Die Frage, die in Weimar kam war: Wie steht es denn eigentlich jetzt
genau mit der Übertragbarkeit der Prinzipien Freier
Software-Entwicklung auf andere Güter - auch auf Informationsgüter?

Konkret festgemacht wurde die Frage am Beispiel Indymedia: Welchen
konkreten, individuellen Gewinn hat die Person, die für Indymedia
journalistische Arbeit macht? Wir haben versucht, daß an diesem
Beispiel zu diskutieren, sind aber (für mich) nicht befriedigend damit
fertig geworden und ich würde das gerne hier nochmal ausführlicher
reflektieren.

Der konkrete Gewinn bei der Herstellung eines Stücks Freier Software
besteht ja mindestens zum Teil auch darin, daß die AutorIn selbst
bessere Software hat - das war die Ausgangsthese. Dies wäre aber bei
der Indymedia-AutorIn nicht der Fall. Sie hat erst mal keinen
konkreten, direkten Nutzen von je ihrem Beitrag. Den Nutzen von
Indymedia an sich hat die AutorIn natürlich schon - aber nur, weil
andere das Gleiche tun wie sie. So gesehen ist ihre konkrete Handlung
erstmal ein altruistischer Akt, von dem sie (bestenfalls) vermittelt
etwas hat.

Bei nochmaligem Durchdenken ist vielleicht aber die Ausgangsthese
schon falsch. Viel Entwicklung bei Freier Software wird ja nicht nur
aufgrund einer konkreten Notwendigkeit eineR je EinzelneN getan,
sondern vieles wird ja auch aus purer Lust (weiter)entwickelt. Da wäre
dann die Frage, wie sich das auf die genannte journalistische
Tätigkeit überträgt. Mir ist es ja eigentlich immer wichtig, daß die
pure Lust an einer Tätigkeit schon Grund genug ist bzw. sein muß (ja
Ralf, genau das, dessen Möglichkeit du bezweifelst :-) ).
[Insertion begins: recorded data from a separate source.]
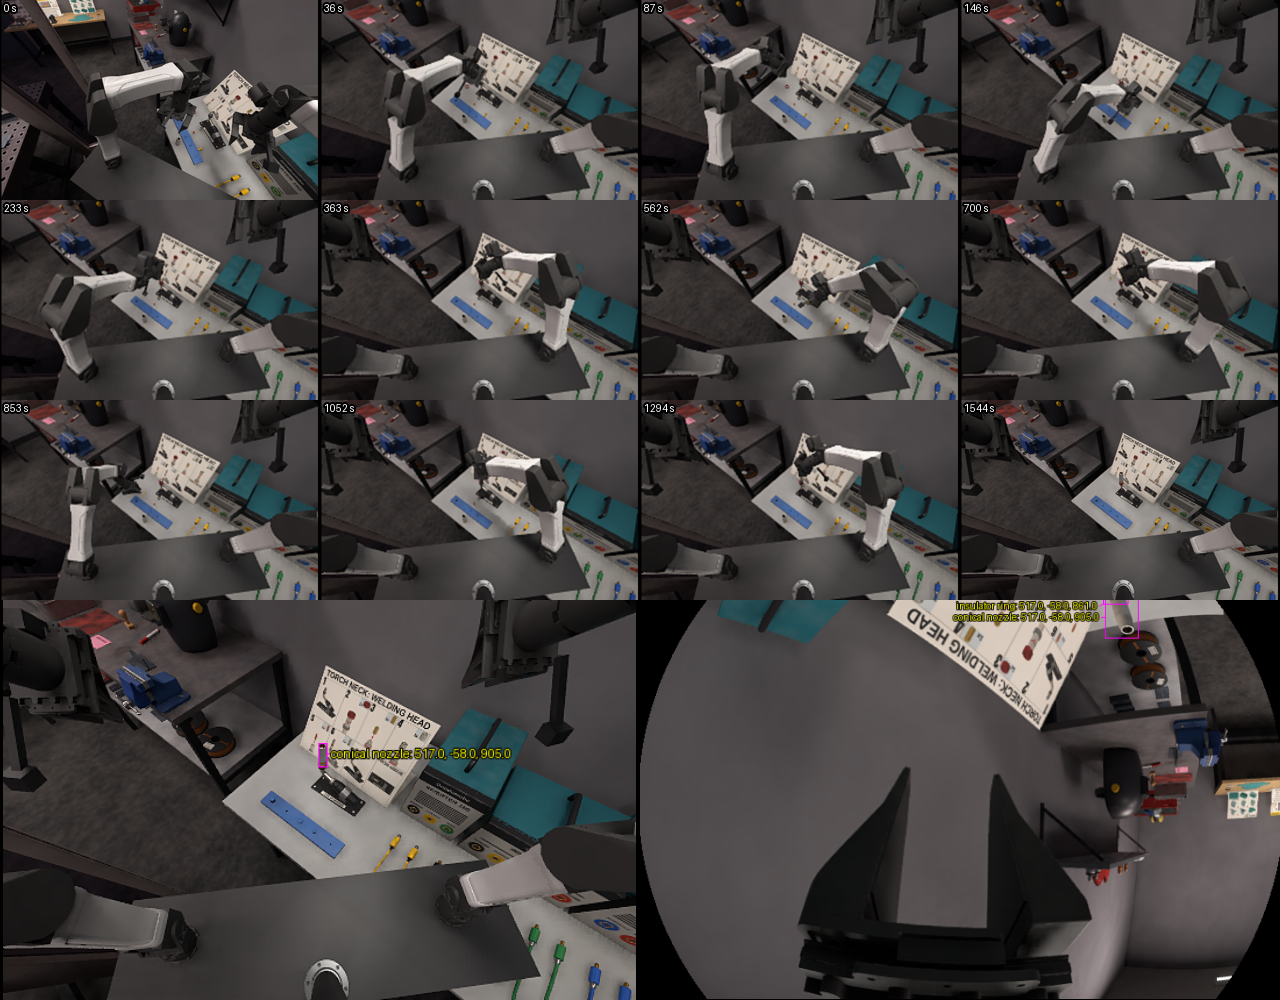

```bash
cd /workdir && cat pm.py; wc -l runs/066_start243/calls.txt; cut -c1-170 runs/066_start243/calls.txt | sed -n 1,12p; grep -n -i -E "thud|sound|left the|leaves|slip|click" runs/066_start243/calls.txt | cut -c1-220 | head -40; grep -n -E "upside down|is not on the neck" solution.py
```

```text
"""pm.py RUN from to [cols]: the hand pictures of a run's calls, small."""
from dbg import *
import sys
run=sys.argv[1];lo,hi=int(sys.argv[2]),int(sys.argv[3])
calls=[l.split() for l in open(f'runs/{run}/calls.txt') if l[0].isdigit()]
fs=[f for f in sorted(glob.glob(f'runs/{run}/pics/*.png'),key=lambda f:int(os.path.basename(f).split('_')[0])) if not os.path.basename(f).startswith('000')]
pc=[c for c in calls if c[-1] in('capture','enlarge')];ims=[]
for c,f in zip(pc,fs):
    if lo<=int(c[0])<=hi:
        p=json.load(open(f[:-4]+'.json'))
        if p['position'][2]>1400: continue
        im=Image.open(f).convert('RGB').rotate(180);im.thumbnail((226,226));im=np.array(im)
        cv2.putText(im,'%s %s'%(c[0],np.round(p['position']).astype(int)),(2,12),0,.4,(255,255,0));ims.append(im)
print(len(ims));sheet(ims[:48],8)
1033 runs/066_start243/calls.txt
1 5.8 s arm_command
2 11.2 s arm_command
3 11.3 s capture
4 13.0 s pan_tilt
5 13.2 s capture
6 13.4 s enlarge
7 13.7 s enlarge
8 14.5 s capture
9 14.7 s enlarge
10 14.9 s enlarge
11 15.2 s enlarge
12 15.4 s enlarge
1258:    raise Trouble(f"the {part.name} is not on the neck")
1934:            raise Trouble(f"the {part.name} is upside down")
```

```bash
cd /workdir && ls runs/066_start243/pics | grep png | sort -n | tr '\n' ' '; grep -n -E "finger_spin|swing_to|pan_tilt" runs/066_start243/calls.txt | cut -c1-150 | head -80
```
Das wäre
dann wieder das, was ich kürzlich für die IngenieurInnen gesagt hatte:
Die Lust an der Herausforderung ist Grund genug, ist Selbstentfaltung
der Tätigen.

Ich weiß es nicht. Vielleicht sollten wir das nochmal genauer
durchdenken. Altruismus ist ja an sich auch eine legitime Motivation
und wo ich hier so sitze und überlege, frage ich mich, warum ich
eigentlich diese Mail hier schreibe - oder viel mehr noch die letzte
mit eher berichtendem Charakter. Nun, weil ich es wichtig fand. Weil
ich im Prozeß des Aufschreibens für Euch auch selbst vieles nochmal
reflektiert und sortiert habe. Vielleicht brauchen wir mehr eine
Kultur des "Was habe ich eigentlich davon?" - nicht im
Tausch-/Wert-Sinne von "Kriege ich auch genug (zurück)?" sondern im
individuellen Sinne: Was bringt *mir* diese Tätigkeit als Person. Oh
je, ein weites Feld...

Nun aber noch zu dem anderen Strang, der mir in Weimar begegnet ist:
Die Übertragbarkeit auf die Kunst. Nun ist der Kunstbereich für mich
mehr oder weniger Terra incognita und ich kann da im fachlichen Detail
nichts dazu sagen, aber schon die Anfänge dieser Diskussion
beschäftigen mich ziemlich - auch wenn im Moment noch alles ziemlich
kraus ist.

Nach längerem Überlegen hat sich bei mir der Begriff des Werks
eingeschlichen und dessen Unterschiede bei Software und in der Kunst.
Bei Software - ein Programm aber auch Datenbanken, etc. - ist ein Werk
ja eigentlich nie fertig. Auch wenn die Informatik (früher?) da gerne
davon ausgegangen ist, daß ein Programm geschrieben, getestet und dann
fertig ist, ist das in der Praxis wohl eher die große Ausnahme. Freie
Software erhebt diese starke Versionierung / Evolution von Software
quasi zum Prinzip: "Release often, release early" bringt diesen
Paradigmenwechsel in der Software-Produktion gut auf den Punkt.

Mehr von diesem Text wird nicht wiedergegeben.